CW: Wie halten Sie es in Ihrem Unternehmen mit der Vereinbarkeit von Beruf und Familie?

UTA BREILING: Wir haben gute Erfahrungen gemacht, obwohl die Herausforderung aufgrund unserer dezentralen Struktur nochmals eine besondere ist. Als Beratungsunternehmen sind wir ja nicht auf einen großen Standort konzentriert, sondern müssen vor Ort bei den Kunden sein. Wir können also nicht einfach irgendwo einen Betriebskindergarten hinstellen, wie andere das tun. Umso wichtiger ist es, dass wir uns Gedanken um jeden Einzelfall machen: Wie können wir es schaffen, Arbeitszeiten flexibler zu gestalten, gegebenenfalls auch Aufgaben umorganisieren. Ich gebe Ihnen ein Beispiel: Eine Kollegin kommt aus der Elternzeit zurück, kann aber aufgrund der neuen familiären Situation nicht mehr reisen. So etwas lösen wir, indem wir gemeinsam einen anderen Aufgabenzuschnitt finden. Dass das bei uns möglich ist, hat sicher auch mit unserer besonderen Unternehmenskultur zu tun.

CW: Für junge Frauen ist heute also alles in Butter?

UTA BREILING: Ganz so toll ist die Welt leider noch nicht. Das härteste Stück Arbeit haben die Unternehmen da sicher in ihrer Führungskultur zu leisten. Denn jeder einzelne Vorgesetzte, der die Leistungsfähigkeit einer Frau nicht zu schätzen weiß, schadet dem Unternehmen. Wir haben an dieser Stelle schon vor Längerem angesetzt und versuchen, durch eine ständige Objektivierung von Bewertungskriterien den Geschlechterfaktor obsolet zu machen. Und natürlich gibt es da auch fortwährend Sensibilisierungs- und Schulungsbedarf, denn von alleine verändert sich meistens nichts.

CW: Was raten Sie jungen Berufseinsteigerinnen?
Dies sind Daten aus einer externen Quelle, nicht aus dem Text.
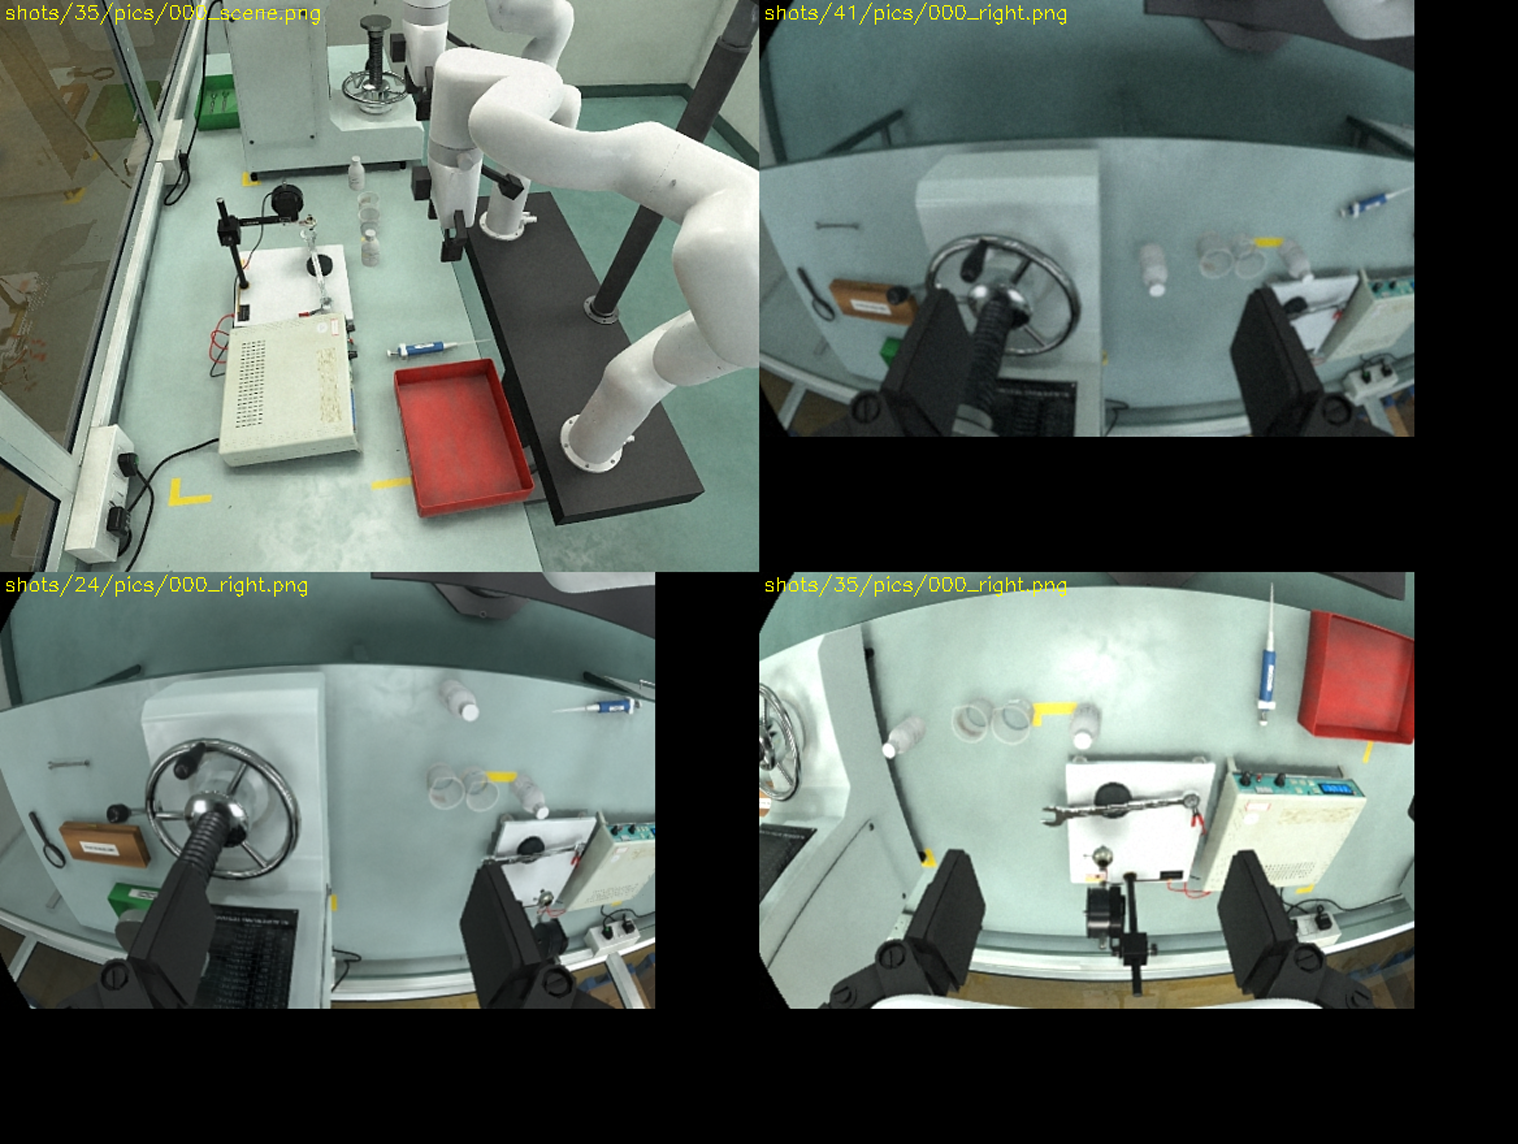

UTA BREILING: Seid selbstbewusst, authentisch und nutzt eure Stärken! Bei uns stehen Frauen alle Türen offen, sie müssen lediglich ihre Chancen wahrnehmen.

Ada Lovelace...

... lebte in der ersten Hälfte des 19. Jahrhunderts und gilt heute als weltweit erste Programmiererin und als Erfinderin der Computersprache. Sie wird zu Recht als Pionierin und Ikone der Informationstechnologie angesehen und es gibt eine Vielzahl von Ada-Lovelace-Initiativen, die begabte Mädchen für Informatik begeistern wollen. Im Rahmen des Ada Lovelace Day am 14. Oktober 2014 werden Frauen und ihre Werke in Wissenschaft, Technik, Ingenieurswissenschaften und Mathematik gefeiert.